The latest iteration of the Waves Map, as ever co-evolved with my friend Rupert Bassett, tracks several things:
- The “ESG Recession,” as Wave 6 weakens
- An evolving period in which the sustainability agenda becomes both political and politicized (“the Crucible”)
- A potential longer term systemic disruption, the “Big One”
- And, underlying it all, a progressive shift in the prevailing paradigm—indicated by the ongoing debate about whether we are in the Anthropocene or, potentially, working our way toward the Symbiocene.
Loops and paradigms
At the same time, however, I have always been acutely aware that maps are not the landscape—and that they often tell us as much about our own minds and mindsets as they do about the territories charted. So, I have long been fascinated to explore other people’s maps. And, pre-eminent among those, have been various versions of the Berkana Institute’s “Two Loops” Model, also covered in this useful video.

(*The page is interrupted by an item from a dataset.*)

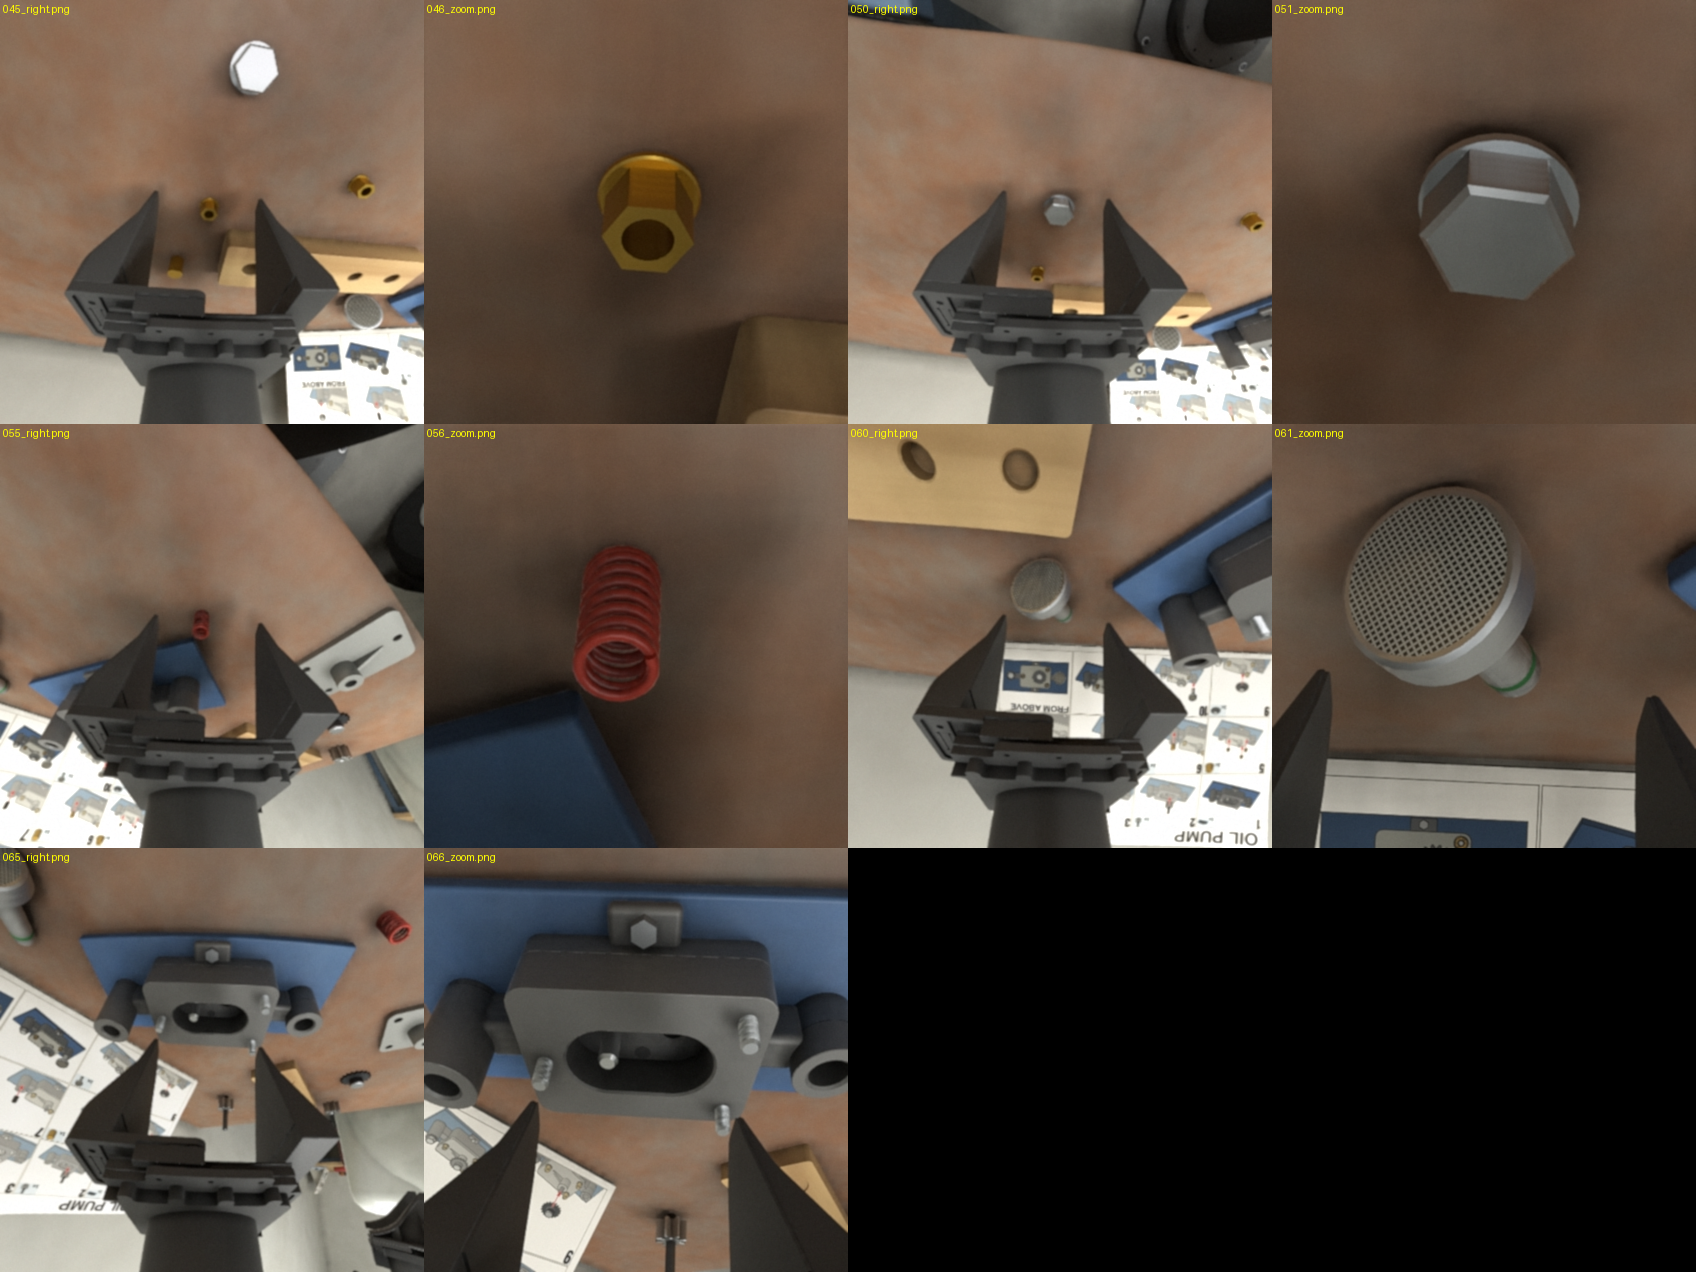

And here’s where I have got in recent weeks, working alongside Rupert. The focus in on paradigm change, something that has fascinated me since I read Thomas Kuhn’s The Structure of Scientific Revolutions was back in the early 1960s. I have discussed related themes in many of my books—and it is no accident the paradigmatic story underpins my waves mapping.
But one reason why I like the “Two Loops” Model is that it suggests that however many societal pressure waves impact the old paradigm, the old ways of doing things, the main action often happens at the edges, out of view of those in the mainstream.
Maybe you recall these lines from Tolkien’s The Fellowship of the Ring?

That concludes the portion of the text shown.